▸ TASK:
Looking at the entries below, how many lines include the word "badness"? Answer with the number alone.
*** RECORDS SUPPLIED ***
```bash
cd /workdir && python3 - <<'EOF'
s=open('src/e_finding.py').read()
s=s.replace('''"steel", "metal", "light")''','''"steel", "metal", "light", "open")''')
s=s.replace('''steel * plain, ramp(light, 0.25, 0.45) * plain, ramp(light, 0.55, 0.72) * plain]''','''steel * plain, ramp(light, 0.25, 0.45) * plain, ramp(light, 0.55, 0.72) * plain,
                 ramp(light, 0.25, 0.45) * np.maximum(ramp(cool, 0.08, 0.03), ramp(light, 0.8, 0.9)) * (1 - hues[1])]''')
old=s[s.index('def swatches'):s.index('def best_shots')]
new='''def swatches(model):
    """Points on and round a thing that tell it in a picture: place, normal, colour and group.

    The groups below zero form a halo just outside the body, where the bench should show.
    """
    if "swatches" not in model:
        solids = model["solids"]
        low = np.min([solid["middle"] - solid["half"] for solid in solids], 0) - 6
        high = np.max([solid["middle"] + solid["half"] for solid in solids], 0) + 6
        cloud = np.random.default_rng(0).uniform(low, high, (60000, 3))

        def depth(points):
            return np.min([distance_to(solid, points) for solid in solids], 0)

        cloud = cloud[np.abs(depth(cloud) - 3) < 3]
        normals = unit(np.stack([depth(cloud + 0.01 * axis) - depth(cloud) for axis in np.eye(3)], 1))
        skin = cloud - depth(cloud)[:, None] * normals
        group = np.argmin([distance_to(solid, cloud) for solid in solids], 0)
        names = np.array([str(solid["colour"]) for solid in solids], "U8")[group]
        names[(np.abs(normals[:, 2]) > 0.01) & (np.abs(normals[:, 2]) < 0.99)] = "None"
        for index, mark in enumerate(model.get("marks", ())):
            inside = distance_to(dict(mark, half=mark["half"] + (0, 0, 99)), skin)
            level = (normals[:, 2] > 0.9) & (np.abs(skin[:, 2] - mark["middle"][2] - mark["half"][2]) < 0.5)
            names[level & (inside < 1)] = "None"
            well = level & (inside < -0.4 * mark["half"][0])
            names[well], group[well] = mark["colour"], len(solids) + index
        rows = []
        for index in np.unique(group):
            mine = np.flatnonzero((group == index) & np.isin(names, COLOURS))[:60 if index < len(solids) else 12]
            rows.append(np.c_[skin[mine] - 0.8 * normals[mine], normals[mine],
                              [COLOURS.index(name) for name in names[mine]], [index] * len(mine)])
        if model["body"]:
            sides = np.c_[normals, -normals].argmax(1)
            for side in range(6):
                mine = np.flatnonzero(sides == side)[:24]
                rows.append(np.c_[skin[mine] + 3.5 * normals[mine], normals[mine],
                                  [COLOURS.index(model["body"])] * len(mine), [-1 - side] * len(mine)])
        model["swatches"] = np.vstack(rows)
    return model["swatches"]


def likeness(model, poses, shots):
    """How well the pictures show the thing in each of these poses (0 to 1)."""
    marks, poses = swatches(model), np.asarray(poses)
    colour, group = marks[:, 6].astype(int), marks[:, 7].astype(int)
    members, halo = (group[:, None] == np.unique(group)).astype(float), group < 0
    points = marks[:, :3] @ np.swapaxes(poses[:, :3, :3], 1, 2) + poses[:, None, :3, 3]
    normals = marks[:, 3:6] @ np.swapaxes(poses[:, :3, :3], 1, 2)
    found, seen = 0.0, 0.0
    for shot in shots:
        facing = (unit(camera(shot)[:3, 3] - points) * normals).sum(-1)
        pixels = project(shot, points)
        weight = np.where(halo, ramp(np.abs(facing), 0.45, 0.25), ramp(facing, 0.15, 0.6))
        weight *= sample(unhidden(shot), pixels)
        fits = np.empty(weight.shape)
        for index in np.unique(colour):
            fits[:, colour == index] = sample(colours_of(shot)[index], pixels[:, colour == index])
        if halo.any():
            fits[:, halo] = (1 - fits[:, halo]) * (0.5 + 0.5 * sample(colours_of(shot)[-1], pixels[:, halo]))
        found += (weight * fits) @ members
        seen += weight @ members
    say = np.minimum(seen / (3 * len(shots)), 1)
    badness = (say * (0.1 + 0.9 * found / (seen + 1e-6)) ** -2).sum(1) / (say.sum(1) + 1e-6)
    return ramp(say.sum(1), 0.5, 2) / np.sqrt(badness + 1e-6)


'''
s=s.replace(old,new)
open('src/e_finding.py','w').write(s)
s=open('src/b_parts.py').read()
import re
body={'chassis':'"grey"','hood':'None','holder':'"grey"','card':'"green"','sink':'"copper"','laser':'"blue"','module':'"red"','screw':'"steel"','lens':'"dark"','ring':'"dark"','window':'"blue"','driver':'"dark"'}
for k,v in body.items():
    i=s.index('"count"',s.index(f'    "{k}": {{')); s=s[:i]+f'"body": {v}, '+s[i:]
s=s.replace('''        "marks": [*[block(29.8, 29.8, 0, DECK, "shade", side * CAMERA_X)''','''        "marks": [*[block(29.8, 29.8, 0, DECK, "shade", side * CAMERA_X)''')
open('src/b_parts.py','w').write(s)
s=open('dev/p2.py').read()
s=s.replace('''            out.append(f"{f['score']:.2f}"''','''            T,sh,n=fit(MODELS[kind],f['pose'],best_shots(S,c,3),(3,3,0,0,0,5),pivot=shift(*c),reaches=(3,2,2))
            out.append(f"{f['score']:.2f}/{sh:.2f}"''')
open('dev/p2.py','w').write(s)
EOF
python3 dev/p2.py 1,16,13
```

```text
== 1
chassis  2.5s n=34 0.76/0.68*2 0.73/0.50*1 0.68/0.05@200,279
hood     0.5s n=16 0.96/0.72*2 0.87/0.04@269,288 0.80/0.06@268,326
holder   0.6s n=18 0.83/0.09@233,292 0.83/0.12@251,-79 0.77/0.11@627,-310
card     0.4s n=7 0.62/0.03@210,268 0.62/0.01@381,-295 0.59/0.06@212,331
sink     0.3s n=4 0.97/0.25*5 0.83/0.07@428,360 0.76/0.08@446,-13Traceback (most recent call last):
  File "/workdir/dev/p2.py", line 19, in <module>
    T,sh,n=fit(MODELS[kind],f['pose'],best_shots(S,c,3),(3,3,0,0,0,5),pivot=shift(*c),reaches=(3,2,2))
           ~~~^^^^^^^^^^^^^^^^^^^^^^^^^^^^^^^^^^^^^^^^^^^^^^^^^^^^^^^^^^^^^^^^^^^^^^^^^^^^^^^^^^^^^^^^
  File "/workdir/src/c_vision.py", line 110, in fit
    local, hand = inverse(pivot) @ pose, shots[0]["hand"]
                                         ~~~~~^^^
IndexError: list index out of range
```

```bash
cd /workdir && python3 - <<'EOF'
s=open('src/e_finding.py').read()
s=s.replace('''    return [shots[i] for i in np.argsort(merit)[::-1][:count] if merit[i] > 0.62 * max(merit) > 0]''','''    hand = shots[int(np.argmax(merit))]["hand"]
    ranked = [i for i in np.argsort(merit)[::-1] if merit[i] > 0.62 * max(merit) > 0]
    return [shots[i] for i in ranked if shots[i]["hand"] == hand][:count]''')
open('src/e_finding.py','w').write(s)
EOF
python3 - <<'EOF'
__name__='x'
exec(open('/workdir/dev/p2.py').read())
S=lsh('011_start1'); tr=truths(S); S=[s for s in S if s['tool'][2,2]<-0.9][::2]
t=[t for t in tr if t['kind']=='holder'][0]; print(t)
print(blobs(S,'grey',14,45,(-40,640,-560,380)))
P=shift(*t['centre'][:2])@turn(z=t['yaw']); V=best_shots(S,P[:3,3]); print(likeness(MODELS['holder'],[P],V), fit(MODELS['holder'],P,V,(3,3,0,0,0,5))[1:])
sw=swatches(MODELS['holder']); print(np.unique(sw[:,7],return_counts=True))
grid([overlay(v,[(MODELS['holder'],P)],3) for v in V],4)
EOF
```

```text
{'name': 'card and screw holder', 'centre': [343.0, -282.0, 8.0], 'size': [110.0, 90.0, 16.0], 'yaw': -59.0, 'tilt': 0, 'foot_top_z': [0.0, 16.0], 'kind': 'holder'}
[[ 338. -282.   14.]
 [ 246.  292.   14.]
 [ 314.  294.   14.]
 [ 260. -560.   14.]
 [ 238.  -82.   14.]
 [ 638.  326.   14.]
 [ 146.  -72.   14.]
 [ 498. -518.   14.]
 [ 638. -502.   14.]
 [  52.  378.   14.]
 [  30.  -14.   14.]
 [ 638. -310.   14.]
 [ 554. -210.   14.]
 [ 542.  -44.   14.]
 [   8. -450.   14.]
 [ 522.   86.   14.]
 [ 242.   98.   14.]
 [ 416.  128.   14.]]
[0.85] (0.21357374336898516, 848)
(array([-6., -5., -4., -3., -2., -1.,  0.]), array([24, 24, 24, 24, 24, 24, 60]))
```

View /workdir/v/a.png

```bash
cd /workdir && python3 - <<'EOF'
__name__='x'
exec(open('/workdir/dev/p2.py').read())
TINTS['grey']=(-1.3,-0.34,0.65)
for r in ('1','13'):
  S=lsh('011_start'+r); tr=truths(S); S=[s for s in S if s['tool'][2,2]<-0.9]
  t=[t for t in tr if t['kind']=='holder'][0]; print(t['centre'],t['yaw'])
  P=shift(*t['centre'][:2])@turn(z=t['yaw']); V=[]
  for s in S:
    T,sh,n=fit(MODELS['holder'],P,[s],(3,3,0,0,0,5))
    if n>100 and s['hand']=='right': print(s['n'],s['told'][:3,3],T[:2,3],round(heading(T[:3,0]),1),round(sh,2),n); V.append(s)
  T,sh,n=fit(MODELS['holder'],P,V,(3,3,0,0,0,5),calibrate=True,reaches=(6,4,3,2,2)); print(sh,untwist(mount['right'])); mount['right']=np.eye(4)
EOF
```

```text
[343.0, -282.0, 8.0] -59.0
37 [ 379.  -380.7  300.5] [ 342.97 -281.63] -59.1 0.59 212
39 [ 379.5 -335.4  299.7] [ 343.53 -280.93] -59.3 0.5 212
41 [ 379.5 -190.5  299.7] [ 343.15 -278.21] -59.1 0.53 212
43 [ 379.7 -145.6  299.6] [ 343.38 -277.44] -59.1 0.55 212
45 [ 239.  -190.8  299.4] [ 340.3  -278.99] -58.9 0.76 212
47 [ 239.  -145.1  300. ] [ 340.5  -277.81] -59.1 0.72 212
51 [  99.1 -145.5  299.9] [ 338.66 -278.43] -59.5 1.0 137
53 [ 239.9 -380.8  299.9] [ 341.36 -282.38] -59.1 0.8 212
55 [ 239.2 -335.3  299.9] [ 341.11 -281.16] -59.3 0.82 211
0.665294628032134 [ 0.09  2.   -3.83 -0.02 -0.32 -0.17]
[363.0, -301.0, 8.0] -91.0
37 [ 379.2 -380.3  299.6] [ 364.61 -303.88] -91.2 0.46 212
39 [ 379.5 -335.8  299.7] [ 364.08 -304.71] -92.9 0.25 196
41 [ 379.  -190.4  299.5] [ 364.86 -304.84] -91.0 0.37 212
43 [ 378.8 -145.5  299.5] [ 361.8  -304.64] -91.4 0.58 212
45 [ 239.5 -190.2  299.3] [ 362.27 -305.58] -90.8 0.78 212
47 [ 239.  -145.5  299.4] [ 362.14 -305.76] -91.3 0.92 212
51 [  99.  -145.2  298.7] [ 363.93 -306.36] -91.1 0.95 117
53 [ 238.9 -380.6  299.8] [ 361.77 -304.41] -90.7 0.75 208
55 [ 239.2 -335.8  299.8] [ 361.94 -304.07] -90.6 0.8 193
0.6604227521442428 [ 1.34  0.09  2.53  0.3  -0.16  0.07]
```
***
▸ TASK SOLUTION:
2